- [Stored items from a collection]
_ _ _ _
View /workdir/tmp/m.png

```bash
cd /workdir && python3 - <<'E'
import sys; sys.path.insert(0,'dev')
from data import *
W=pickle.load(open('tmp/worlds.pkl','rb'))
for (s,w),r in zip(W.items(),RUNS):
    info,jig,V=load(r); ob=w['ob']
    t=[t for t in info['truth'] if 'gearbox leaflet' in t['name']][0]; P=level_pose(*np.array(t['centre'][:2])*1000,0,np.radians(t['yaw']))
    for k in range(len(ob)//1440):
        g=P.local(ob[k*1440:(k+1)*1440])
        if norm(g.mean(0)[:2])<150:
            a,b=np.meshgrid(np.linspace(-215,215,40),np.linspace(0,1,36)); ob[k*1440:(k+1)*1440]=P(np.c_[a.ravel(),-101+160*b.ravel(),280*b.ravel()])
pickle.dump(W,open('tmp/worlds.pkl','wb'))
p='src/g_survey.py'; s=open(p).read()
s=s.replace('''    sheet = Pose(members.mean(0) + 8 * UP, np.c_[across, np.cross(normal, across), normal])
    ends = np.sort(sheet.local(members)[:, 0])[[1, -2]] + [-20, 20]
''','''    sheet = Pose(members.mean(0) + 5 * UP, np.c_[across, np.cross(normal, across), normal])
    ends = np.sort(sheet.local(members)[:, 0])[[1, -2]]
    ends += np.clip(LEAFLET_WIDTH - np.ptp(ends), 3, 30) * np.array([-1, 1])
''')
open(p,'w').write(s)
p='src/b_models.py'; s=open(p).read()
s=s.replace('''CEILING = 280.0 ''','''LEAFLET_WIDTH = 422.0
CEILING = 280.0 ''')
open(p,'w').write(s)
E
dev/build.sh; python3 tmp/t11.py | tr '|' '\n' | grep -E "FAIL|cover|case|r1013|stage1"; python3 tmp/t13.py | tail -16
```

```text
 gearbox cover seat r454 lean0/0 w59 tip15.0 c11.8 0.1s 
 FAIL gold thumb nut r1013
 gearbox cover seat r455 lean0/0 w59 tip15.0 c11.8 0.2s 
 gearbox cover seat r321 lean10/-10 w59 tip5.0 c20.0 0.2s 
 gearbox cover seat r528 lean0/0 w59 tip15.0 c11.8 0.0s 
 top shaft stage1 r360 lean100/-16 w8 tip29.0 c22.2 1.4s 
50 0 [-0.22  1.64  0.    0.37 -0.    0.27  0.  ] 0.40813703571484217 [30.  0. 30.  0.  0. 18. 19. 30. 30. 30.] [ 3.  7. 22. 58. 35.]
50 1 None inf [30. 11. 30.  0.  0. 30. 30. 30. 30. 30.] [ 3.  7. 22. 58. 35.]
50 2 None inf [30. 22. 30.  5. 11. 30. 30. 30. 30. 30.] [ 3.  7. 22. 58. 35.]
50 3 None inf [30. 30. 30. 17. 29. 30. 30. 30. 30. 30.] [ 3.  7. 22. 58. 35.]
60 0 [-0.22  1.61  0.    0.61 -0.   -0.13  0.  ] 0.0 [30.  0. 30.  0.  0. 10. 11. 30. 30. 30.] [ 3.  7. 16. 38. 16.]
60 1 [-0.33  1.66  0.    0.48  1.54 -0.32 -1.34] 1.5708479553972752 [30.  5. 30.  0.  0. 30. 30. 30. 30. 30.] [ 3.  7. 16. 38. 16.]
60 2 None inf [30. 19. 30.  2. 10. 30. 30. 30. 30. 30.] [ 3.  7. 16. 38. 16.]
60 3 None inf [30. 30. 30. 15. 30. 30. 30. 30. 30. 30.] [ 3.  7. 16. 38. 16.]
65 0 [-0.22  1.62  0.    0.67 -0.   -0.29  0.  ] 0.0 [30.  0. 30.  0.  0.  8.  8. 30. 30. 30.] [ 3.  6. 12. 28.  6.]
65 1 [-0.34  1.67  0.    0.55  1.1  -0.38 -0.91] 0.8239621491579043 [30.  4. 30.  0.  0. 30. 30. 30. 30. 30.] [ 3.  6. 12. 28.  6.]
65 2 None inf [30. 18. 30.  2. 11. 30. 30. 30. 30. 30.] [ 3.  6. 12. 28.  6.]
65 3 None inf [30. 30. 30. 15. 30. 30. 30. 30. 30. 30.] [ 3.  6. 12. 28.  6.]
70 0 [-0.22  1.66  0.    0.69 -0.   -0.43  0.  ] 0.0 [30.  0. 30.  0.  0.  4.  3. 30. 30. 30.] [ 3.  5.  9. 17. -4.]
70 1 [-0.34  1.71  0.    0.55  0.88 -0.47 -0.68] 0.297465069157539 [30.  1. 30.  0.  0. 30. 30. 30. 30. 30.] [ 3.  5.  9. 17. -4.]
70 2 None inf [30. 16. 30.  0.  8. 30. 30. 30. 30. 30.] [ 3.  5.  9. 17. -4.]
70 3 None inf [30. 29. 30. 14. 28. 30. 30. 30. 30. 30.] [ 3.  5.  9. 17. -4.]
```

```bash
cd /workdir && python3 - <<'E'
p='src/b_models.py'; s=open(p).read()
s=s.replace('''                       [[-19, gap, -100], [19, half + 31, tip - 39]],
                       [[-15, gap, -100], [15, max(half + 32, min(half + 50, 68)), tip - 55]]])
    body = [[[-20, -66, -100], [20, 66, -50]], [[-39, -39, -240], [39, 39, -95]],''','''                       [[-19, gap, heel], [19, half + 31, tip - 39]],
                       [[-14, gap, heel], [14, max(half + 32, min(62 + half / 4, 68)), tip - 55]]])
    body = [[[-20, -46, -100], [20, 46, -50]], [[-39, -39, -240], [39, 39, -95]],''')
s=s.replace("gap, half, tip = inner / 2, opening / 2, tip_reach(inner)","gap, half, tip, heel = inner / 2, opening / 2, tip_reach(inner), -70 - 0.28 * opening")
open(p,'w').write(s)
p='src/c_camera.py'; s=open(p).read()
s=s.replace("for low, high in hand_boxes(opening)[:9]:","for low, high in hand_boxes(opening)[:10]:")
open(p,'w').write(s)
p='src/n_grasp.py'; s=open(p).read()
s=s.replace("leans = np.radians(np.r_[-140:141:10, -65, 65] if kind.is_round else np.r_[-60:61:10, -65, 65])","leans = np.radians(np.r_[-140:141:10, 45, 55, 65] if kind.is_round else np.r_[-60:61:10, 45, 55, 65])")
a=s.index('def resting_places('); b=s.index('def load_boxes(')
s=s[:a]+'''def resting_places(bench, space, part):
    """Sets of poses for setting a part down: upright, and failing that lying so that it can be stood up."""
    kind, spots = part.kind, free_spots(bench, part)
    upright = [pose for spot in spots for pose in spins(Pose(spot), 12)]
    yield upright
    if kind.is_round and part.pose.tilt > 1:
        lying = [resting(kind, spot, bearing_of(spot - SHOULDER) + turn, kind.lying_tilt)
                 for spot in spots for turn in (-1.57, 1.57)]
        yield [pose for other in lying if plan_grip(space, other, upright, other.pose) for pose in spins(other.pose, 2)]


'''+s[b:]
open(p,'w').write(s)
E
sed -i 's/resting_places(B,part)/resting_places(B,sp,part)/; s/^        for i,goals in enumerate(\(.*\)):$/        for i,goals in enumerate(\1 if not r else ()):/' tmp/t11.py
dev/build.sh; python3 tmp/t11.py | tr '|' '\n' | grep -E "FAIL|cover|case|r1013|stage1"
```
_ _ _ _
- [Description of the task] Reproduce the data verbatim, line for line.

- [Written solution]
View /workdir/tmp/m.png

```bash
cd /workdir && python3 - <<'E'
import sys; sys.path.insert(0,'dev')
from data import *
W=pickle.load(open('tmp/worlds.pkl','rb'))
for (s,w),r in zip(W.items(),RUNS):
    info,jig,V=load(r); ob=w['ob']
    t=[t for t in info['truth'] if 'gearbox leaflet' in t['name']][0]; P=level_pose(*np.array(t['centre'][:2])*1000,0,np.radians(t['yaw']))
    for k in range(len(ob)//1440):
        g=P.local(ob[k*1440:(k+1)*1440])
        if norm(g.mean(0)[:2])<150:
            a,b=np.meshgrid(np.linspace(-215,215,40),np.linspace(0,1,36)); ob[k*1440:(k+1)*1440]=P(np.c_[a.ravel(),-101+160*b.ravel(),280*b.ravel()])
pickle.dump(W,open('tmp/worlds.pkl','wb'))
p='src/g_survey.py'; s=open(p).read()
s=s.replace('''    sheet = Pose(members.mean(0) + 8 * UP, np.c_[across, np.cross(normal, across), normal])
    ends = np.sort(sheet.local(members)[:, 0])[[1, -2]] + [-20, 20]
''','''    sheet = Pose(members.mean(0) + 5 * UP, np.c_[across, np.cross(normal, across), normal])
    ends = np.sort(sheet.local(members)[:, 0])[[1, -2]]
    ends += np.clip(LEAFLET_WIDTH - np.ptp(ends), 3, 30) * np.array([-1, 1])
''')
open(p,'w').write(s)
p='src/b_models.py'; s=open(p).read()
s=s.replace('''CEILING = 280.0 ''','''LEAFLET_WIDTH = 422.0
CEILING = 280.0 ''')
open(p,'w').write(s)
E
dev/build.sh; python3 tmp/t11.py | tr '|' '\n' | grep -E "FAIL|cover|case|r1013|stage1"; python3 tmp/t13.py | tail -16
```

```text
 gearbox cover seat r454 lean0/0 w59 tip15.0 c11.8 0.1s 
 FAIL gold thumb nut r1013
 gearbox cover seat r455 lean0/0 w59 tip15.0 c11.8 0.2s 
 gearbox cover seat r321 lean10/-10 w59 tip5.0 c20.0 0.2s 
 gearbox cover seat r528 lean0/0 w59 tip15.0 c11.8 0.0s 
 top shaft stage1 r360 lean100/-16 w8 tip29.0 c22.2 1.4s 
50 0 [-0.22  1.64  0.    0.37 -0.    0.27  0.  ] 0.40813703571484217 [30.  0. 30.  0.  0. 18. 19. 30. 30. 30.] [ 3.  7. 22. 58. 35.]
50 1 None inf [30. 11. 30.  0.  0. 30. 30. 30. 30. 30.] [ 3.  7. 22. 58. 35.]
50 2 None inf [30. 22. 30.  5. 11. 30. 30. 30. 30. 30.] [ 3.  7. 22. 58. 35.]
50 3 None inf [30. 30. 30. 17. 29. 30. 30. 30. 30. 30.] [ 3.  7. 22. 58. 35.]
60 0 [-0.22  1.61  0.    0.61 -0.   -0.13  0.  ] 0.0 [30.  0. 30.  0.  0. 10. 11. 30. 30. 30.] [ 3.  7. 16. 38. 16.]
60 1 [-0.33  1.66  0.    0.48  1.54 -0.32 -1.34] 1.5708479553972752 [30.  5. 30.  0.  0. 30. 30. 30. 30. 30.] [ 3.  7. 16. 38. 16.]
60 2 None inf [30. 19. 30.  2. 10. 30. 30. 30. 30. 30.] [ 3.  7. 16. 38. 16.]
60 3 None inf [30. 30. 30. 15. 30. 30. 30. 30. 30. 30.] [ 3.  7. 16. 38. 16.]
65 0 [-0.22  1.62  0.    0.67 -0.   -0.29  0.  ] 0.0 [30.  0. 30.  0.  0.  8.  8. 30. 30. 30.] [ 3.  6. 12. 28.  6.]
65 1 [-0.34  1.67  0.    0.55  1.1  -0.38 -0.91] 0.8239621491579043 [30.  4. 30.  0.  0. 30. 30. 30. 30. 30.] [ 3.  6. 12. 28.  6.]
65 2 None inf [30. 18. 30.  2. 11. 30. 30. 30. 30. 30.] [ 3.  6. 12. 28.  6.]
65 3 None inf [30. 30. 30. 15. 30. 30. 30. 30. 30. 30.] [ 3.  6. 12. 28.  6.]
70 0 [-0.22  1.66  0.    0.69 -0.   -0.43  0.  ] 0.0 [30.  0. 30.  0.  0.  4.  3. 30. 30. 30.] [ 3.  5.  9. 17. -4.]
70 1 [-0.34  1.71  0.    0.55  0.88 -0.47 -0.68] 0.297465069157539 [30.  1. 30.  0.  0. 30. 30. 30. 30. 30.] [ 3.  5.  9. 17. -4.]
70 2 None inf [30. 16. 30.  0.  8. 30. 30. 30. 30. 30.] [ 3.  5.  9. 17. -4.]
70 3 None inf [30. 29. 30. 14. 28. 30. 30. 30. 30. 30.] [ 3.  5.  9. 17. -4.]
```

```bash
cd /workdir && python3 - <<'E'
p='src/b_models.py'; s=open(p).read()
s=s.replace('''                       [[-19, gap, -100], [19, half + 31, tip - 39]],
                       [[-15, gap, -100], [15, max(half + 32, min(half + 50, 68)), tip - 55]]])
    body = [[[-20, -66, -100], [20, 66, -50]], [[-39, -39, -240], [39, 39, -95]],''','''                       [[-19, gap, heel], [19, half + 31, tip - 39]],
                       [[-14, gap, heel], [14, max(half + 32, min(62 + half / 4, 68)), tip - 55]]])
    body = [[[-20, -46, -100], [20, 46, -50]], [[-39, -39, -240], [39, 39, -95]],''')
s=s.replace("gap, half, tip = inner / 2, opening / 2, tip_reach(inner)","gap, half, tip, heel = inner / 2, opening / 2, tip_reach(inner), -70 - 0.28 * opening")
open(p,'w').write(s)
p='src/c_camera.py'; s=open(p).read()
s=s.replace("for low, high in hand_boxes(opening)[:9]:","for low, high in hand_boxes(opening)[:10]:")
open(p,'w').write(s)
p='src/n_grasp.py'; s=open(p).read()
s=s.replace("leans = np.radians(np.r_[-140:141:10, -65, 65] if kind.is_round else np.r_[-60:61:10, -65, 65])","leans = np.radians(np.r_[-140:141:10, 45, 55, 65] if kind.is_round else np.r_[-60:61:10, 45, 55, 65])")
a=s.index('def resting_places('); b=s.index('def load_boxes(')
s=s[:a]+'''def resting_places(bench, space, part):
    """Sets of poses for setting a part down: upright, and failing that lying so that it can be stood up."""
    kind, spots = part.kind, free_spots(bench, part)
    upright = [pose for spot in spots for pose in spins(Pose(spot), 12)]
    yield upright
    if kind.is_round and part.pose.tilt > 1:
        lying = [resting(kind, spot, bearing_of(spot - SHOULDER) + turn, kind.lying_tilt)
                 for spot in spots for turn in (-1.57, 1.57)]
        yield [pose for other in lying if plan_grip(space, other, upright, other.pose) for pose in spins(other.pose, 2)]


'''+s[b:]
open(p,'w').write(s)
E
sed -i 's/resting_places(B,part)/resting_places(B,sp,part)/; s/^        for i,goals in enumerate(\(.*\)):$/        for i,goals in enumerate(\1 if not r else ()):/' tmp/t11.py
dev/build.sh; python3 tmp/t11.py | tr '|' '\n' | grep -E "FAIL|cover|case|r1013|stage1"
```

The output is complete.